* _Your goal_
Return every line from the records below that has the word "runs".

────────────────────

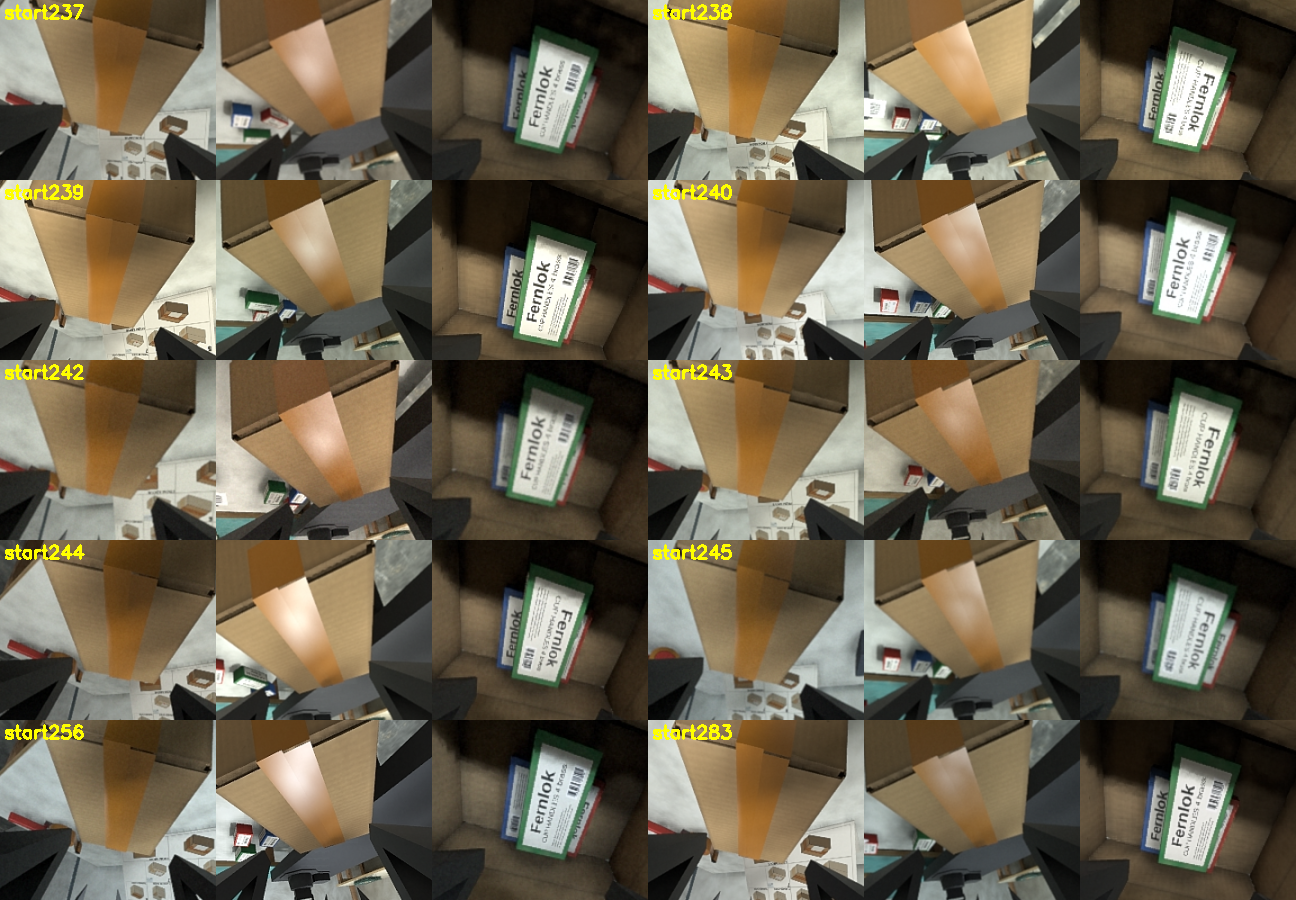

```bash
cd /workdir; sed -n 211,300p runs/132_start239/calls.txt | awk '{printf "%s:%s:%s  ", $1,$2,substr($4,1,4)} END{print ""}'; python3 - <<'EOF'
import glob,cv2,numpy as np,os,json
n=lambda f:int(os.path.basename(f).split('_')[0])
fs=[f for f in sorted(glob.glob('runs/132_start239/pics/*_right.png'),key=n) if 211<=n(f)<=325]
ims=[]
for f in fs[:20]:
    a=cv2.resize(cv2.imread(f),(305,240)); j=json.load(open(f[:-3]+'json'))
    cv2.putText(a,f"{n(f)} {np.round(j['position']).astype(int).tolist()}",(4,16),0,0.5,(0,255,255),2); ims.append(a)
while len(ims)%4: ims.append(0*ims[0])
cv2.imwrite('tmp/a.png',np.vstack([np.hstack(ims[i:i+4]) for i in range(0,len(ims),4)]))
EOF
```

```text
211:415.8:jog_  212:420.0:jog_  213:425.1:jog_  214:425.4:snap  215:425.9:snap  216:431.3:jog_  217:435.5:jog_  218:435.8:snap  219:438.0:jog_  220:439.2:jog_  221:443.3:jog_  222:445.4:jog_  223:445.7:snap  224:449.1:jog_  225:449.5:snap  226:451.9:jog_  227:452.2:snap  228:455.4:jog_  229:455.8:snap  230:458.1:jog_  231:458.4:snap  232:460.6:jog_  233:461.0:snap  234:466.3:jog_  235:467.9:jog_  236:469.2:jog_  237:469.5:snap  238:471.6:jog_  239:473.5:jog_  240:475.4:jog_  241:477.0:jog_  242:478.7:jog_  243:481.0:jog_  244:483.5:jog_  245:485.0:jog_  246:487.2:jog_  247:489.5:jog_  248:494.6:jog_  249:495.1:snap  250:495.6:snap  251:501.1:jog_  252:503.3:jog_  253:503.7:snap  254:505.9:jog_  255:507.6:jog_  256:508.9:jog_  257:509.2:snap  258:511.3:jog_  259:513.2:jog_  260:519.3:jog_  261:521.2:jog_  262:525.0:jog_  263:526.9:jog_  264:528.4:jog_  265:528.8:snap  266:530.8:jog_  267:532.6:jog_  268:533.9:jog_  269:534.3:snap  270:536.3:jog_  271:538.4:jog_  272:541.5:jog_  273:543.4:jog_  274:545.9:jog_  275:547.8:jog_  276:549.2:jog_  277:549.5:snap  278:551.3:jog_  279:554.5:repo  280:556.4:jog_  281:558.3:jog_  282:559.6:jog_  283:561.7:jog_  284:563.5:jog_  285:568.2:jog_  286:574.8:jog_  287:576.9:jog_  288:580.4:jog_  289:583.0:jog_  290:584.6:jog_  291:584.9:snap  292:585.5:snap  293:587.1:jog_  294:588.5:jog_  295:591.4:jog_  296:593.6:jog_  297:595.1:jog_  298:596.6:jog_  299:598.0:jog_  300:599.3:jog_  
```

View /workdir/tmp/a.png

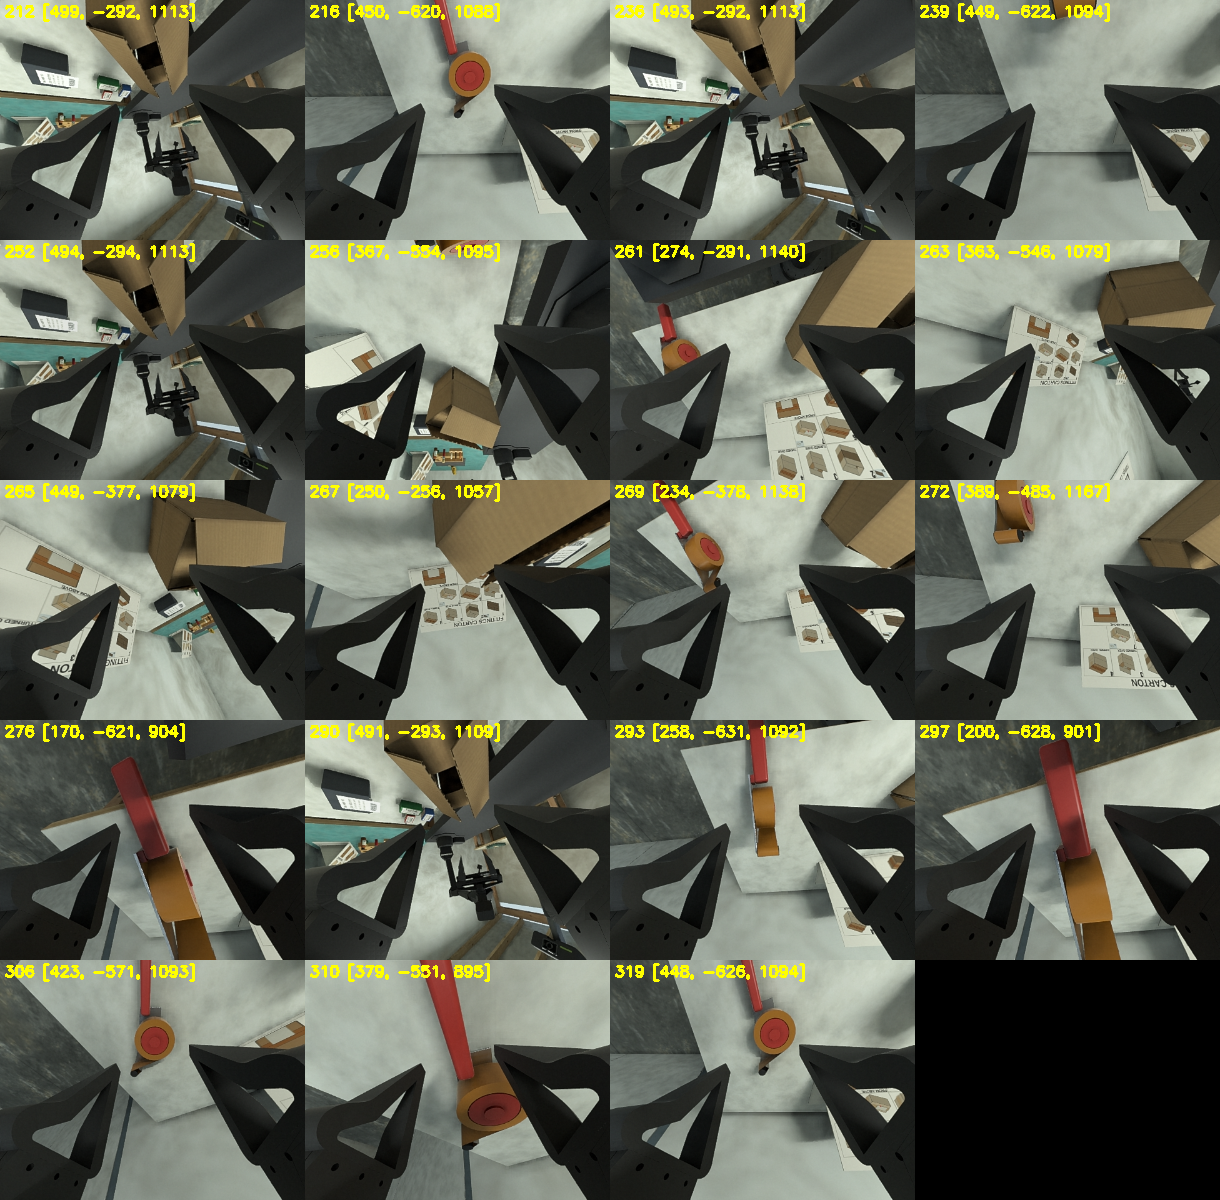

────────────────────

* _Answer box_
cd /workdir; sed -n 211,300p runs/132_start239/calls.txt | awk '{printf "%s:%s:%s  ", $1,$2,substr($4,1,4)} END{print ""}'; python3 - <<'EOF'
fs=[f for f in sorted(glob.glob('runs/132_start239/pics/*_right.png'),key=n) if 211<=n(f)<=325]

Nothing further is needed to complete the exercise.